Singkatnya, hukum internasional yang relevan hanya mengharuskan negara-negara yang terikat kontrak untuk melakukan segala upaya untuk mencari dan menyelamatkan para astronot yang jatuh ke permukaan, terutama mereka yang berada di wilayah mereka sendiri, dan untuk memberi tahu komunitas internasional tentang situasi yang relevan kapan saja sangat sedikit kekuatan dirgantara dengan kemampuan luar angkasa berawak, persyaratan ini Tidak diperlukan penggunaan personel dan peralatan untuk melakukan operasi penyelamatan di luar angkasa.

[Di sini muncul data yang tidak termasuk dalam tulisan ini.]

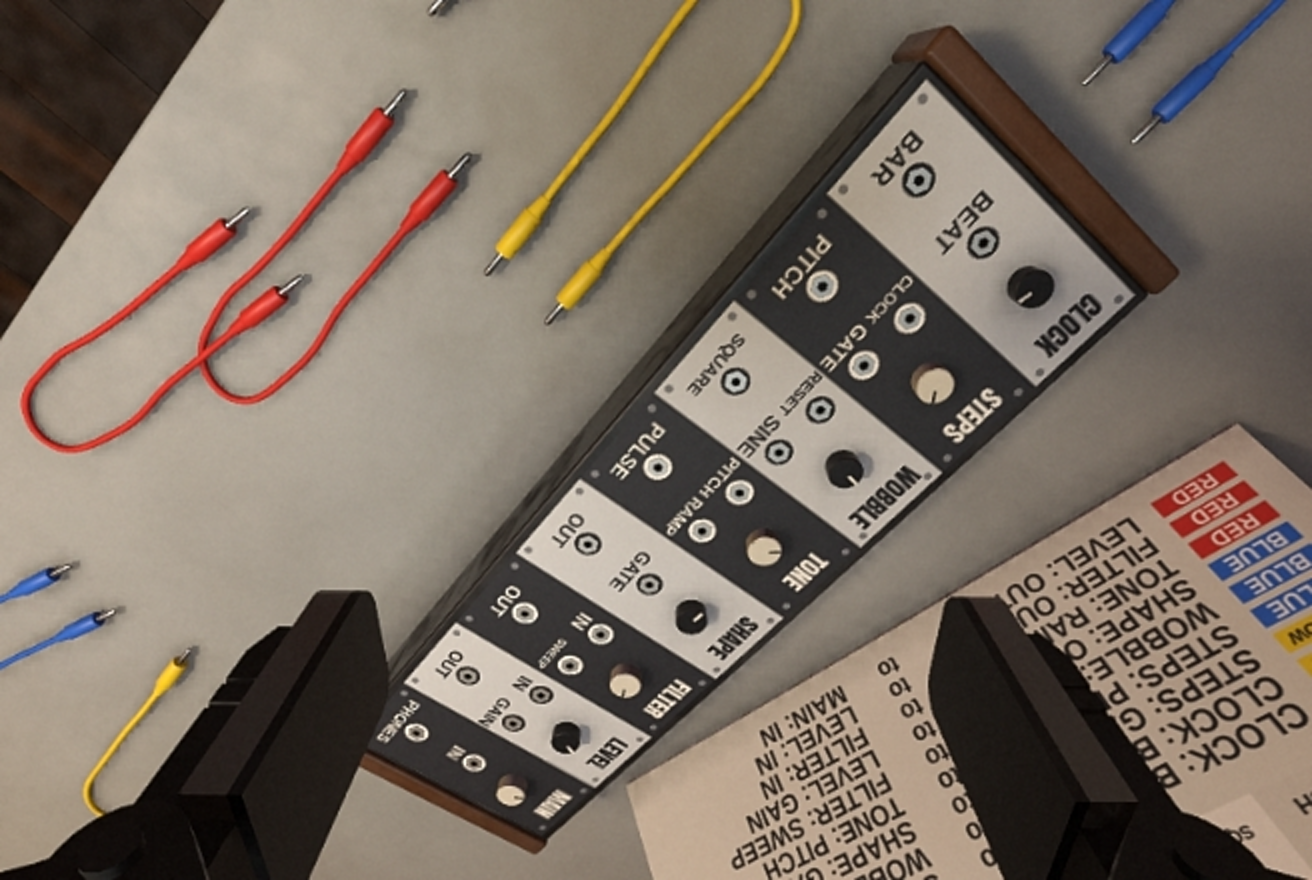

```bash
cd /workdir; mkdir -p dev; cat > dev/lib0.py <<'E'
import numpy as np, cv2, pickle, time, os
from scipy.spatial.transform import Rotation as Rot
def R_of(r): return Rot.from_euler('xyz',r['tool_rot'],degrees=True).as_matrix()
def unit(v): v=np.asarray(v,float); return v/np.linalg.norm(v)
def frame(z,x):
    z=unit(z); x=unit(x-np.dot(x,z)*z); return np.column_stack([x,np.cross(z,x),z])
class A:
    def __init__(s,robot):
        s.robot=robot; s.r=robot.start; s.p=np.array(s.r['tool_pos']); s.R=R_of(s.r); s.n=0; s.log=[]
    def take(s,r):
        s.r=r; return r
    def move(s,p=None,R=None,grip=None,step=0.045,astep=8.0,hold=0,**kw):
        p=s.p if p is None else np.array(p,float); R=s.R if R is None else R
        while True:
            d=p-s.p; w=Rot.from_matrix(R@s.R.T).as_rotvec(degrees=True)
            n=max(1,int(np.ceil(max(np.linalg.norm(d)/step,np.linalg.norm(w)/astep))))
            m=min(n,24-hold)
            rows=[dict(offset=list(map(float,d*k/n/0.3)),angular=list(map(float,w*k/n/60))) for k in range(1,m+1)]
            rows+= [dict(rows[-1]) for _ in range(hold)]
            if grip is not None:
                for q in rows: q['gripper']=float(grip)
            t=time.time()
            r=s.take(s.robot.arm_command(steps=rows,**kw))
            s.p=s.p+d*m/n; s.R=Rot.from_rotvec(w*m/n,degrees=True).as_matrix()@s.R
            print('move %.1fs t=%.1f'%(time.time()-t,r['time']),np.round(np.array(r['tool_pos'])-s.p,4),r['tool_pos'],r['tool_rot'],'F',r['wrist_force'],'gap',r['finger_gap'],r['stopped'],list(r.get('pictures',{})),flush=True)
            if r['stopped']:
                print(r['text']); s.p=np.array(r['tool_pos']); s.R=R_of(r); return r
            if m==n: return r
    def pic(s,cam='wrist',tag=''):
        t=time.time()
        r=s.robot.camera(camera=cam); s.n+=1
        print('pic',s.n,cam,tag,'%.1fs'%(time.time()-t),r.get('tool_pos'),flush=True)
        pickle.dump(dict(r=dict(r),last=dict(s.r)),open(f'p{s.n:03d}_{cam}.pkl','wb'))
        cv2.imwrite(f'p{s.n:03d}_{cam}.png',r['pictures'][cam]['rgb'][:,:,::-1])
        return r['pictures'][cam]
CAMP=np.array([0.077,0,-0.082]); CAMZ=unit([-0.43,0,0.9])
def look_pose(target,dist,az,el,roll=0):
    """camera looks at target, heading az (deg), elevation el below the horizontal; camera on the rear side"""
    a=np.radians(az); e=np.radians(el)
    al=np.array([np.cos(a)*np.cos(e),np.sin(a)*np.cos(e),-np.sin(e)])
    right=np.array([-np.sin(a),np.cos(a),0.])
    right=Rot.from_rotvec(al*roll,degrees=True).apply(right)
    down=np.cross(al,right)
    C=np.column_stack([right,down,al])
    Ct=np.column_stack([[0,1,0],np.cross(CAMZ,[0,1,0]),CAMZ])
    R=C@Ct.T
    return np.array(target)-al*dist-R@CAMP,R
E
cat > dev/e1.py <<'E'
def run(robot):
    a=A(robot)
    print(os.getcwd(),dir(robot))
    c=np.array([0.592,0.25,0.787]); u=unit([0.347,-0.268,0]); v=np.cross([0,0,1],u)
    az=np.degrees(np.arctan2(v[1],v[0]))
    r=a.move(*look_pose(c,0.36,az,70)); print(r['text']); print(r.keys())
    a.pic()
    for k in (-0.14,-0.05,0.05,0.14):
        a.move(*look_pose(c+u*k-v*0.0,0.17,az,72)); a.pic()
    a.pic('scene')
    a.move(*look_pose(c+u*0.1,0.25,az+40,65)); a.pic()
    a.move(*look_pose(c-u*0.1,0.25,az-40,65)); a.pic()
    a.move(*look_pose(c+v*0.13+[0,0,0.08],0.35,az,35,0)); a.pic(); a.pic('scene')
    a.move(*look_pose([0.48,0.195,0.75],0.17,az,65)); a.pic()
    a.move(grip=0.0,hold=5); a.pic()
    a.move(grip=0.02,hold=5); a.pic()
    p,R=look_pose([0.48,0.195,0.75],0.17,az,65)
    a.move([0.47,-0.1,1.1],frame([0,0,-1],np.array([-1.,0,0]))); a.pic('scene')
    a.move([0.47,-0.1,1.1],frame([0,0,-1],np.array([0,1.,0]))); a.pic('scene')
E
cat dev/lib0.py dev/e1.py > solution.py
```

Terlebih lagi, undang-undang internasional yang relevan tidak memiliki definisi yang jelas tentang "kecelakaan" dan "kesulitan" yang dihadapi oleh para astronot, sehingga memberikan lebih banyak kekuasaan diskresi, sehingga memungkinkan negara-negara yang terikat kontrak untuk mengevaluasi situasi para astronot sesuai dengan ide dan kemauan mereka sendiri.

Menurut hukum internasional saat ini, Tiongkok tidak memiliki kewajiban untuk meluncurkan pesawat ruang angkasa untuk menyelamatkan dua astronot Amerika tersebut kecuali jika pesawat tersebut jatuh di Tiongkok atau laut lepas sekitarnya. Dan manajer proyek berawak komersial NASA bersikeras bahwa kedua astronot tersebut saat ini "sangat aman" dan "tidak terjebak". Maka China memiliki lebih banyak alasan untuk berpikir bahwa mereka "merasa baik" dan tidak ada yang namanya "kecelakaan" atau "bahaya". ". Status tidak ada hubungannya dengan itu. Oleh karena itu, meskipun Boeing benar-benar menurunkan sikapnya dan meminta bantuan Tiongkok, hal itu hanya akan ditolak.

Singkatnya, dalam hal terjebaknya astronot pesawat luar angkasa Boeing, baik dari sudut pandang penentuan tanggung jawab, kelayakan misi, atau kewajiban hukum, Tiongkok adalah pihak luar murni dan tidak perlu berpartisipasi sama sekali. Yang benar-benar patut dicatat adalah bahwa keduanya adalah perusahaan kedirgantaraan swasta dengan model pengembangan serupa. Terdapat kesenjangan besar dalam pengembangan produk dan tingkat operasi Boeing dan SpaceX. Faktor-faktor yang mempengaruhi dan pembelajaran di balik keduanya patut untuk kita pelajari secara mendalam pemikiran.